Если бы мы не были увлечены речью доктора Хамфри, мы бы заметили, что добродушное лицо Дойла уже не выглядит добродушным, а выглядит удивлённым и одновременно возмущённым. Именно так он мог выглядеть в тот момент, когда после провала комической оперы «Джейн Энни, или Приз за примерное поведение» ему предложили исправить комическую оперу путём добавления в неё Шерлока Холмса.
— О каком медицинском детективе вы говорите?
— О медицинском детективе с участием доктора по фамилии Хаус. Или фамилия Холмс вам привычнее? Или вы придумаете какого-нибудь доктора Быка? Правда, Эдисон обозвал меня доктором Зло. Тоже хорошая фамилия.
— Я никогда не стану писать медицинский детектив![34] Дело в том, что я считаю себя автором исторических романов.

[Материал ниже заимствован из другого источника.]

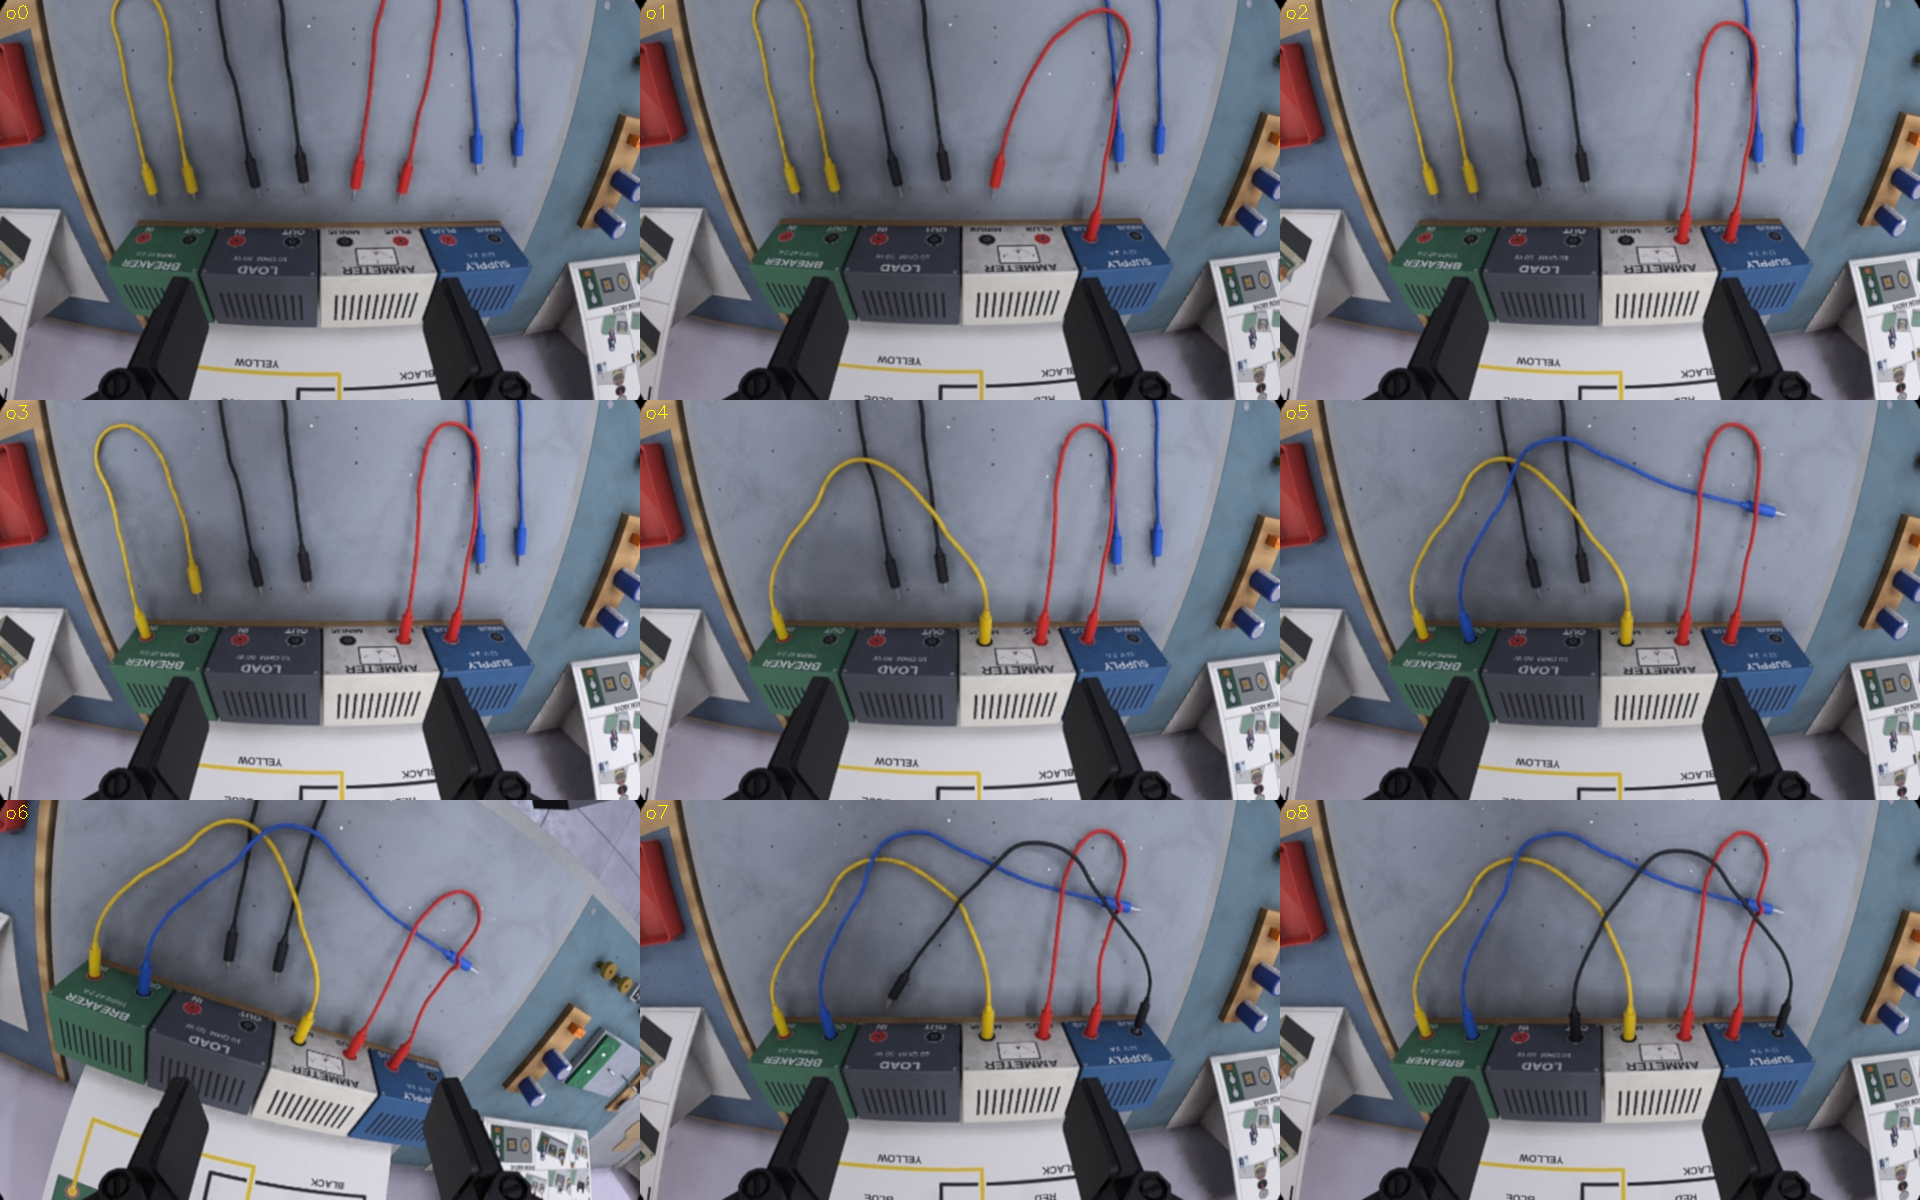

— Тогда напишите медицинский детективный исторический роман. Пусть ваш сыщик будет Гиппократом. Если хотите, то Демократом. Или Демагогом.
— Простите, но я не считаю вас гигантом мысли.
— Так я и есть гигант мысли! Да! Я гигант мысли, отец американской демократии и особа, приближённая к...
— К кому? Неужели к российскому императору? Нам этого не надобно.
— ...особа, приближённая к телу Эдисона.
Дворецкий вошёл в зал, принеся с собой дуновение ветра и важное известие:
— Ваша светлость, вас ожидает мистер Бальфур. Он ожидает вас на Даунинг-стрит, ваша светлость. Присутствие мистера Чемберлена также требуется.
Премьер, учтиво поддерживаемый министром, покинул ресторан. Одновременно с этим в зал проникла мужская фигура в тёмных очках. Уже шёл разговор о наблюдении за домом Дулитта; этой тёмной, расплывчатой фигурой мог быть один из полицейских ищеек.
Теперь неумолимые обстоятельства требуют передать перо Николе Тесле, потому как лишь очевидец сможет передать ожидаемые нами события, сохранив их смысл. Следующими словами он передаёт увиденное:
«Когда-нибудь я сяду за мемуары. Это возможно. И то, что я сейчас вынужден описать, будет одним из самых ужасных моих впечатлений.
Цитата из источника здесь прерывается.